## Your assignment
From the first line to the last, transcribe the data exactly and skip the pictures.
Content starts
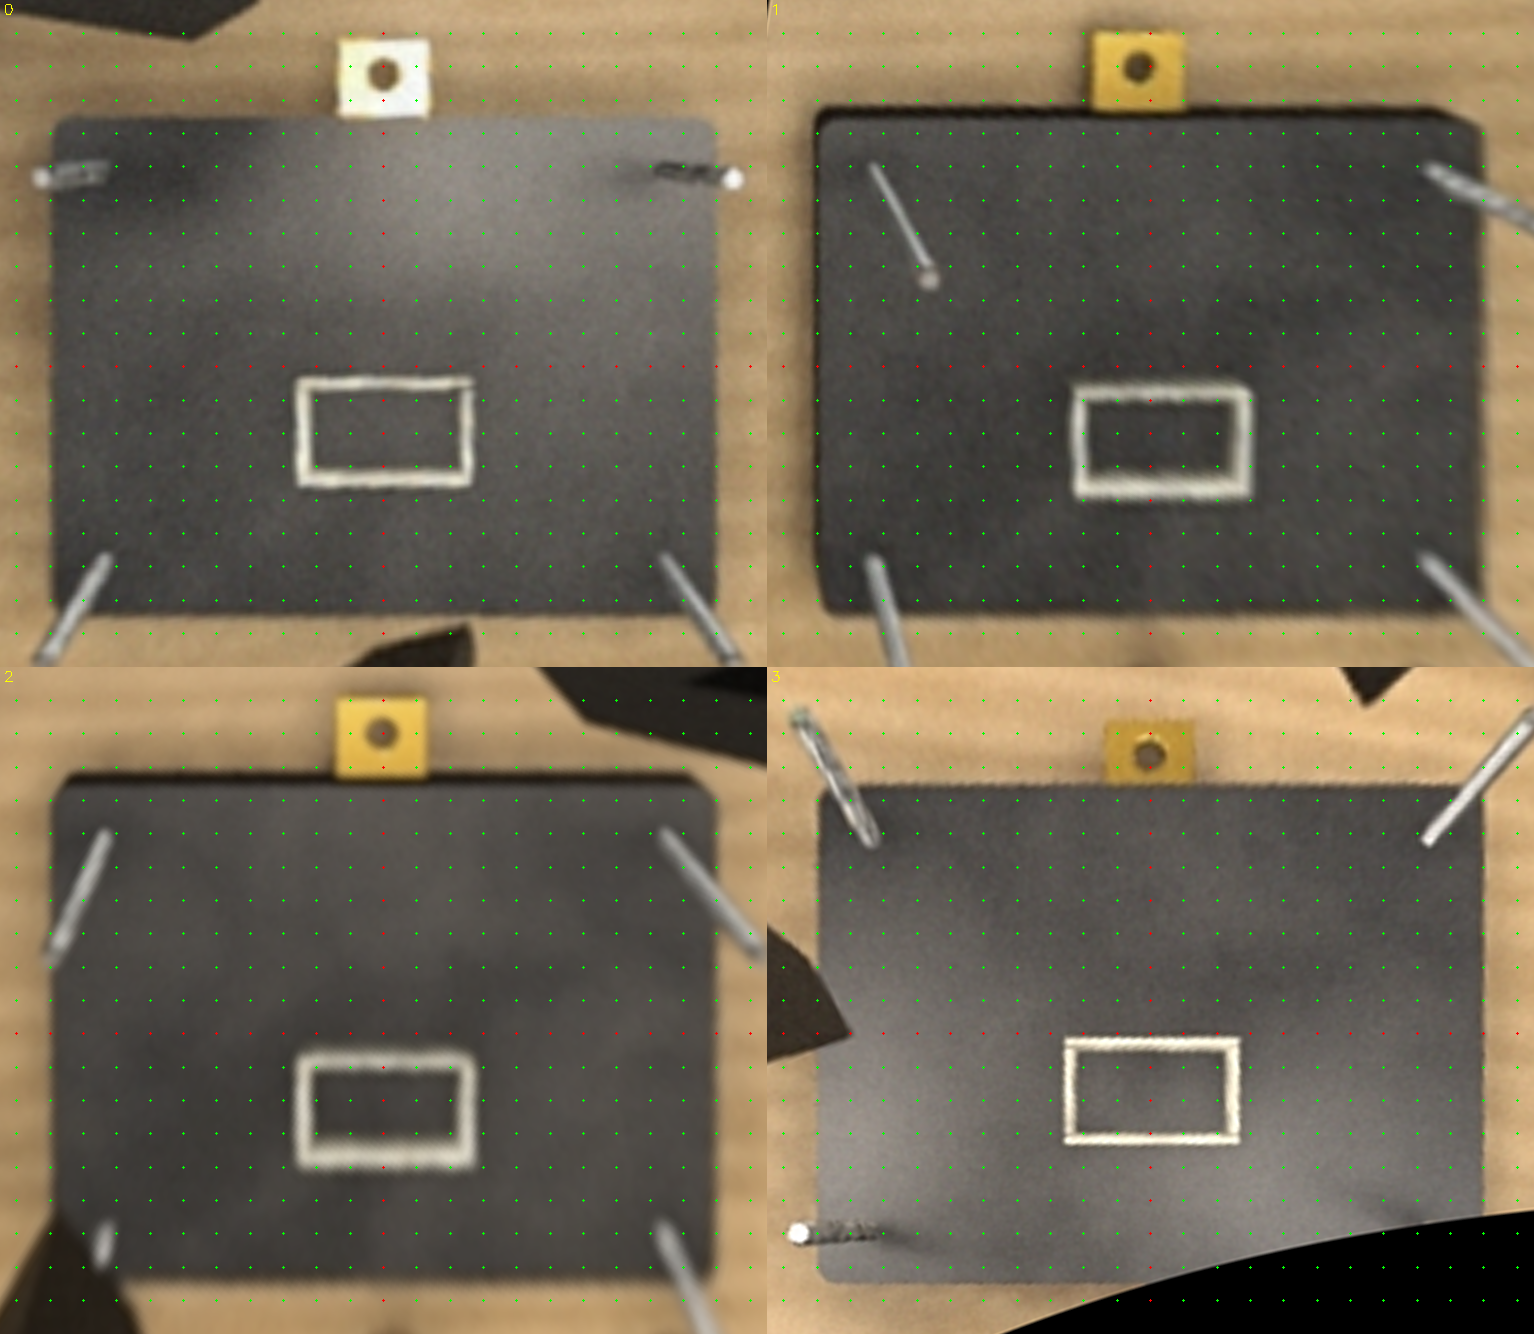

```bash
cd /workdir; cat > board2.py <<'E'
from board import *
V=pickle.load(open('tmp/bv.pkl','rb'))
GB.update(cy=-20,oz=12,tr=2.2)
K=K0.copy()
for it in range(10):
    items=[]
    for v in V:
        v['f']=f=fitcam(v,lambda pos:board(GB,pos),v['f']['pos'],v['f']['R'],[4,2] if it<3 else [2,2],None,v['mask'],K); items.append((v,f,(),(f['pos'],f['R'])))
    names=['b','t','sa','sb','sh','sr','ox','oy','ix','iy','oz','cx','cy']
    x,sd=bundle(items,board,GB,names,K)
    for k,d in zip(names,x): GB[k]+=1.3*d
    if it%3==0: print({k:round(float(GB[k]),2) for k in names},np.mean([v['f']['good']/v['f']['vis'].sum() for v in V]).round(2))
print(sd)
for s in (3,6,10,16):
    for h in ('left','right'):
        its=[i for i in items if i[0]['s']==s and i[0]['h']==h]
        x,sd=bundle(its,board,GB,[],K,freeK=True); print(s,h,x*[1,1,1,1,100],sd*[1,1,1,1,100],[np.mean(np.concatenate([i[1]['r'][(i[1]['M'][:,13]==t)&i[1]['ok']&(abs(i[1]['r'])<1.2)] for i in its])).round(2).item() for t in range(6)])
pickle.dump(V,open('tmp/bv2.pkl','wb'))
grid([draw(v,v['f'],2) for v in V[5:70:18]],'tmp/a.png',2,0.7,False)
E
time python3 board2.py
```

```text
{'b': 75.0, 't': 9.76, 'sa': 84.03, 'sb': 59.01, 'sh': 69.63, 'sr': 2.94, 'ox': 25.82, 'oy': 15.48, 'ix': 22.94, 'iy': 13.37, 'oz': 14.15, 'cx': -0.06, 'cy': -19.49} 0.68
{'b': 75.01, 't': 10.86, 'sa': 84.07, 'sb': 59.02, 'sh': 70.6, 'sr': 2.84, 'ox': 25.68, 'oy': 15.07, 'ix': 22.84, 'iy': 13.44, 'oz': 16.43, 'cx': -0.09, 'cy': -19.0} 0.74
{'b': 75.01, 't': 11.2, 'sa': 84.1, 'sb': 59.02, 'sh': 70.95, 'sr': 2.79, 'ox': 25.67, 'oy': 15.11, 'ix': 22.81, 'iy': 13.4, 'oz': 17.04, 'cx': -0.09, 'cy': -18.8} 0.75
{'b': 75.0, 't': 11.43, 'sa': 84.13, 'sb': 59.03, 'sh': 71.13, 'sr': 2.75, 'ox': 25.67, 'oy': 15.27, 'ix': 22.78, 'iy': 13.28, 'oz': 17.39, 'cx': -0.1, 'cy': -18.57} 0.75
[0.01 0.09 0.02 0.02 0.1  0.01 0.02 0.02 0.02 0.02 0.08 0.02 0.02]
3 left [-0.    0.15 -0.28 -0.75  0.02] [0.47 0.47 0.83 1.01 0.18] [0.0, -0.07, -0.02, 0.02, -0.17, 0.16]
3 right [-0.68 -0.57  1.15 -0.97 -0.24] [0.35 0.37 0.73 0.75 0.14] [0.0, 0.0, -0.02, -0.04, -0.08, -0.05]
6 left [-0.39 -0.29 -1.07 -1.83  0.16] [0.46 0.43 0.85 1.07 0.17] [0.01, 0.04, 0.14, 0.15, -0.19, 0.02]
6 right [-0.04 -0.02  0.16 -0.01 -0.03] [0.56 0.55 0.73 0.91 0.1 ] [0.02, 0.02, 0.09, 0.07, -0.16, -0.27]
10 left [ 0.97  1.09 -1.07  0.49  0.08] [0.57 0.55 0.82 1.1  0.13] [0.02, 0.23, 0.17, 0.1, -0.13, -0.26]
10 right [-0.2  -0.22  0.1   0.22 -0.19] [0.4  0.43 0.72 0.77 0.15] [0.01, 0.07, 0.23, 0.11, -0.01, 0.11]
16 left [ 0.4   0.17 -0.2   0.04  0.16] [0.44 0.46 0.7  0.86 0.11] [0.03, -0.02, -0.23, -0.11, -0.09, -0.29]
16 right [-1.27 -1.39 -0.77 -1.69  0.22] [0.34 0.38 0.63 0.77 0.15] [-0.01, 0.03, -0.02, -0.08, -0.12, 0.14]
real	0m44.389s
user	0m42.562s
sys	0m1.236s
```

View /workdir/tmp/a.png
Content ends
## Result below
```bash
cd /workdir; cat > board2.py <<'E'
from board import *
V=pickle.load(open('tmp/bv.pkl','rb'))
GB.update(cy=-20,oz=12,tr=2.2)
K=K0.copy()
for it in range(10):
    items=[]
    for v in V:
        v['f']=f=fitcam(v,lambda pos:board(GB,pos),v['f']['pos'],v['f']['R'],[4,2] if it<3 else [2,2],None,v['mask'],K); items.append((v,f,(),(f['pos'],f['R'])))
    names=['b','t','sa','sb','sh','sr','ox','oy','ix','iy','oz','cx','cy']
    x,sd=bundle(items,board,GB,names,K)
    for k,d in zip(names,x): GB[k]+=1.3*d
    if it%3==0: print({k:round(float(GB[k]),2) for k in names},np.mean([v['f']['good']/v['f']['vis'].sum() for v in V]).round(2))
print(sd)
for s in (3,6,10,16):
    for h in ('left','right'):
        its=[i for i in items if i[0]['s']==s and i[0]['h']==h]
        x,sd=bundle(its,board,GB,[],K,freeK=True); print(s,h,x*[1,1,1,1,100],sd*[1,1,1,1,100],[np.mean(np.concatenate([i[1]['r'][(i[1]['M'][:,13]==t)&i[1]['ok']&(abs(i[1]['r'])<1.2)] for i in its])).round(2).item() for t in range(6)])
pickle.dump(V,open('tmp/bv2.pkl','wb'))
grid([draw(v,v['f'],2) for v in V[5:70:18]],'tmp/a.png',2,0.7,False)
E
time python3 board2.py
```

```text
{'b': 75.0, 't': 9.76, 'sa': 84.03, 'sb': 59.01, 'sh': 69.63, 'sr': 2.94, 'ox': 25.82, 'oy': 15.48, 'ix': 22.94, 'iy': 13.37, 'oz': 14.15, 'cx': -0.06, 'cy': -19.49} 0.68
{'b': 75.01, 't': 10.86, 'sa': 84.07, 'sb': 59.02, 'sh': 70.6, 'sr': 2.84, 'ox': 25.68, 'oy': 15.07, 'ix': 22.84, 'iy': 13.44, 'oz': 16.43, 'cx': -0.09, 'cy': -19.0} 0.74
{'b': 75.01, 't': 11.2, 'sa': 84.1, 'sb': 59.02, 'sh': 70.95, 'sr': 2.79, 'ox': 25.67, 'oy': 15.11, 'ix': 22.81, 'iy': 13.4, 'oz': 17.04, 'cx': -0.09, 'cy': -18.8} 0.75
{'b': 75.0, 't': 11.43, 'sa': 84.13, 'sb': 59.03, 'sh': 71.13, 'sr': 2.75, 'ox': 25.67, 'oy': 15.27, 'ix': 22.78, 'iy': 13.28, 'oz': 17.39, 'cx': -0.1, 'cy': -18.57} 0.75
[0.01 0.09 0.02 0.02 0.1  0.01 0.02 0.02 0.02 0.02 0.08 0.02 0.02]
3 left [-0.    0.15 -0.28 -0.75  0.02] [0.47 0.47 0.83 1.01 0.18] [0.0, -0.07, -0.02, 0.02, -0.17, 0.16]
3 right [-0.68 -0.57  1.15 -0.97 -0.24] [0.35 0.37 0.73 0.75 0.14] [0.0, 0.0, -0.02, -0.04, -0.08, -0.05]
6 left [-0.39 -0.29 -1.07 -1.83  0.16] [0.46 0.43 0.85 1.07 0.17] [0.01, 0.04, 0.14, 0.15, -0.19, 0.02]
6 right [-0.04 -0.02  0.16 -0.01 -0.03] [0.56 0.55 0.73 0.91 0.1 ] [0.02, 0.02, 0.09, 0.07, -0.16, -0.27]
10 left [ 0.97  1.09 -1.07  0.49  0.08] [0.57 0.55 0.82 1.1  0.13] [0.02, 0.23, 0.17, 0.1, -0.13, -0.26]
10 right [-0.2  -0.22  0.1   0.22 -0.19] [0.4  0.43 0.72 0.77 0.15] [0.01, 0.07, 0.23, 0.11, -0.01, 0.11]
16 left [ 0.4   0.17 -0.2   0.04  0.16] [0.44 0.46 0.7  0.86 0.11] [0.03, -0.02, -0.23, -0.11, -0.09, -0.29]
16 right [-1.27 -1.39 -0.77 -1.69  0.22] [0.34 0.38 0.63 0.77 0.15] [-0.01, 0.03, -0.02, -0.08, -0.12, 0.14]
real	0m44.389s
user	0m42.562s
sys	0m1.236s
```

View /workdir/tmp/a.png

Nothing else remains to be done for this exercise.